Determinedly seeking seals

SOME people are quicker than others. They are the ones who get the parking space near the door and the last cookie in the bag. I, unfortunately, am not among this fleet elite. And so I sometimes compensate with an uncharacteristic display of raw determination. Such was the case when I resolved to see the seals of Muscongus Bay. I had heard about them for days, how they sometimes cruised through the bay with the subtle assertiveness of bargain hunters on their way to a blue-light special. ``You can't miss 'em,'' my friends assured me. And yet, day after day, I had.

My quest gradually acquired a sense of urgency that was hard to explain. After all, I had seen plenty of seals before. I was the only member of the family who sat breathless through the fourth rerun of a Walt Disney movie about some kids who adopt a seal. And then there was the seal show at the aquarium in Florida where the animals all had names like ``Corky'' and could pull poodles on surfboards. But those seals were all ball-balancing celebrities viewed from distant bleachers or the living room couch. The ones here in the bay would somehow be different, I thought. They were free to do as they pleased, not what some trainer with herring in hand had coached them to do.

But my efforts went unrewarded. After some reflection on the matter, I determined that my problem was not technique. I knew, for instance, that since the seals seldom showed more than their heads above the surface, it was best to watch when the water was smooth. That meant sunset or early morning. I also knew that the elusive animals favored the clump of rocks at the head of Muscongus Bay as a resting-sunning spot.

My first attempt to see the seals was early one morning before the mist had even begun to burn off. I sat on the dock for over an hour, my sweater collar bunched together in a futile effort to block out the damp chill. But just as the day was clearing into morning blueness, the silence was pierced by a lobsterman's radio somewhere out on the bay tuned in to the local top-40 station. The pulsing sound of Fleetwood Mac assured that if there were any seals lurking around, they would keep their distance.

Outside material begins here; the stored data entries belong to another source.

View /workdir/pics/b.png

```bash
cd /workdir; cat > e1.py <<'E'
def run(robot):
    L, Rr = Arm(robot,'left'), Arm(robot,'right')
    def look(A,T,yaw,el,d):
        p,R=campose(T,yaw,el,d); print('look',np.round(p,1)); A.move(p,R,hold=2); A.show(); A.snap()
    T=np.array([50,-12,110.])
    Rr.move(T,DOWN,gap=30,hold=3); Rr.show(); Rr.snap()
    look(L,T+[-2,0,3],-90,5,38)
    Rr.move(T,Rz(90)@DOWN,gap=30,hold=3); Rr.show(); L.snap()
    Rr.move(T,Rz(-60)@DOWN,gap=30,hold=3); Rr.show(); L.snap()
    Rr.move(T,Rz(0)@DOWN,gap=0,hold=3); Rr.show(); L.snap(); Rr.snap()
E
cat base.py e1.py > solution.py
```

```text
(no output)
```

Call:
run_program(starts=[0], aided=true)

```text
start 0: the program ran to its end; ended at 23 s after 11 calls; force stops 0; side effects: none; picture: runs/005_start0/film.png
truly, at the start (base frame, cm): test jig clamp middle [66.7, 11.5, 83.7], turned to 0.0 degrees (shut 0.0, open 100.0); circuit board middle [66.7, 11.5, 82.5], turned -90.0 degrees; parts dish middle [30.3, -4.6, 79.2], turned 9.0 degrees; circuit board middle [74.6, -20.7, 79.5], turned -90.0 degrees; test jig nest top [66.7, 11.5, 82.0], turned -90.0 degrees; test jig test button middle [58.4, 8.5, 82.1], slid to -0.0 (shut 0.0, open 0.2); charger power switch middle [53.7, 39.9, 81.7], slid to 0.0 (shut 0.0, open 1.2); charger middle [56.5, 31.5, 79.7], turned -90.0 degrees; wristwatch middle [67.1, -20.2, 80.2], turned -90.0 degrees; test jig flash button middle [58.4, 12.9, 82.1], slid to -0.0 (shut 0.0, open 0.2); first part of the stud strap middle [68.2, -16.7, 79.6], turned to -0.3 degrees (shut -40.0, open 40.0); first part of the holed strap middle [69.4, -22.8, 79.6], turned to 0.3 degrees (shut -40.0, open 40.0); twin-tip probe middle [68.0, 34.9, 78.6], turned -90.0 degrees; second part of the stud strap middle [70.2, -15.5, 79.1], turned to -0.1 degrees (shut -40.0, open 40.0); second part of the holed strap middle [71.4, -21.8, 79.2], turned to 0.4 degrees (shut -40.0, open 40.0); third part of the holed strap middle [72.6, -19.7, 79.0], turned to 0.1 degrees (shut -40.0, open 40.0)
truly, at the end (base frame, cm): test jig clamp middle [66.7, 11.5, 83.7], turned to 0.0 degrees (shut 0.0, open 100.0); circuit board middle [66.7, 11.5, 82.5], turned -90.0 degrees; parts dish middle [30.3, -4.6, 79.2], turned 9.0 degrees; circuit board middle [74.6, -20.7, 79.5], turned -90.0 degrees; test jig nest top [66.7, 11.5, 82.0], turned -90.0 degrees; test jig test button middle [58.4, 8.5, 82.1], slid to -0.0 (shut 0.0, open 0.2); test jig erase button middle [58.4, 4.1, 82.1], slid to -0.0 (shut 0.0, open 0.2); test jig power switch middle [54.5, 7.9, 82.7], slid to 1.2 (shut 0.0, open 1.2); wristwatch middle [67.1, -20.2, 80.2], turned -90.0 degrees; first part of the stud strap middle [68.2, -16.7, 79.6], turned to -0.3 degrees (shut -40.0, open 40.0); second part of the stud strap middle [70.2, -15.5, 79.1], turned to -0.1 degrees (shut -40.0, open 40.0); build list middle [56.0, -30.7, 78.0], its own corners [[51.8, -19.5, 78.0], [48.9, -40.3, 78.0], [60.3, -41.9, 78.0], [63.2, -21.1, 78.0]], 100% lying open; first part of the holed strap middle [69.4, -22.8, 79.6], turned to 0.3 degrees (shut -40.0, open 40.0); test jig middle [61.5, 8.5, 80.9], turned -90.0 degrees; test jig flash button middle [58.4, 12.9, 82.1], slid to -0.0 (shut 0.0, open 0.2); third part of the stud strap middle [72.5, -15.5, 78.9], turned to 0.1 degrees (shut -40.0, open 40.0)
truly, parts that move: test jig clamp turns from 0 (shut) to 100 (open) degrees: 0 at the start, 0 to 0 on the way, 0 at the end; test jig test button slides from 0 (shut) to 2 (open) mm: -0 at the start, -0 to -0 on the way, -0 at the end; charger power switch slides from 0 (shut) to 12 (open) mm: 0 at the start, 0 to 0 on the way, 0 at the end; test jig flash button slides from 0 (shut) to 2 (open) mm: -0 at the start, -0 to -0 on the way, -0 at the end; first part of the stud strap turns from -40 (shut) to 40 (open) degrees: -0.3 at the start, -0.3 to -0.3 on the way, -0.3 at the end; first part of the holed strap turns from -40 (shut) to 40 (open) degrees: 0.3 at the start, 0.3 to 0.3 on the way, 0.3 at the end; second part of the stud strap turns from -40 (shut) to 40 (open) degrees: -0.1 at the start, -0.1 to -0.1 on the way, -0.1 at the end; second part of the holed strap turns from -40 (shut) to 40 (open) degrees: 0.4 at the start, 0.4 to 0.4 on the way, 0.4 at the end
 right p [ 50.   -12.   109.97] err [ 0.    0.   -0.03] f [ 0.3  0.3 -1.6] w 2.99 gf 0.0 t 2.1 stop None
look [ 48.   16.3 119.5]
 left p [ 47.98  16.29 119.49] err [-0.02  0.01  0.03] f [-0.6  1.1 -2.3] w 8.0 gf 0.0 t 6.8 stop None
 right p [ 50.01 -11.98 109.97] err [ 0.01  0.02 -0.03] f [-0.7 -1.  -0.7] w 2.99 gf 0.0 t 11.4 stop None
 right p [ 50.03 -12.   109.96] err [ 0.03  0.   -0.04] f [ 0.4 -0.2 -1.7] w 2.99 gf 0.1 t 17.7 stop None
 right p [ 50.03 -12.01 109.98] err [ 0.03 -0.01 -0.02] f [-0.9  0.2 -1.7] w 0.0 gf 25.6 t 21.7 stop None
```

Once or twice I thought I spied a seal, only to find it was a duck churning along with its head down in the water.

``Did you see them this morning?'' a neighbor asked one day as I helped launch her sailboat. ``There must have been a half dozen; I could see them from my window while I was making breakfast . . . . '' The conversation stalled as the neighbor, knowing of my quest, saw by the look on my face that, indeed, I had not seen them. I had slept in.

My last chance came late one afternoon. The next day, I would be on my way to Boston and a new job in the red-brick heart of the city. And so I made my way out to the dock and settled back against the overturned dinghy. A quiet afternoon had waned into long shadows, reaching its dark fingers towards Hog Island and the buoys in the bay. The wind was gone, and the water reflected the changing colors of September trees along the Maine shore. The only sound was the quiet sigh of the gangplank connecting the dock to the shore. The tide was running.

The only things moving in the water were the unruly snarls of kelp that gave the twilight air a fishy tang. The long strands had begun pulling between the rocks as the water receded. Up close, I could see the waxy tendrils held tiny snails and bits of driftwood. It was while dangling over the edge of the dock, kelp still hooked over the end of my makeshift gaff, that I finally saw the seals.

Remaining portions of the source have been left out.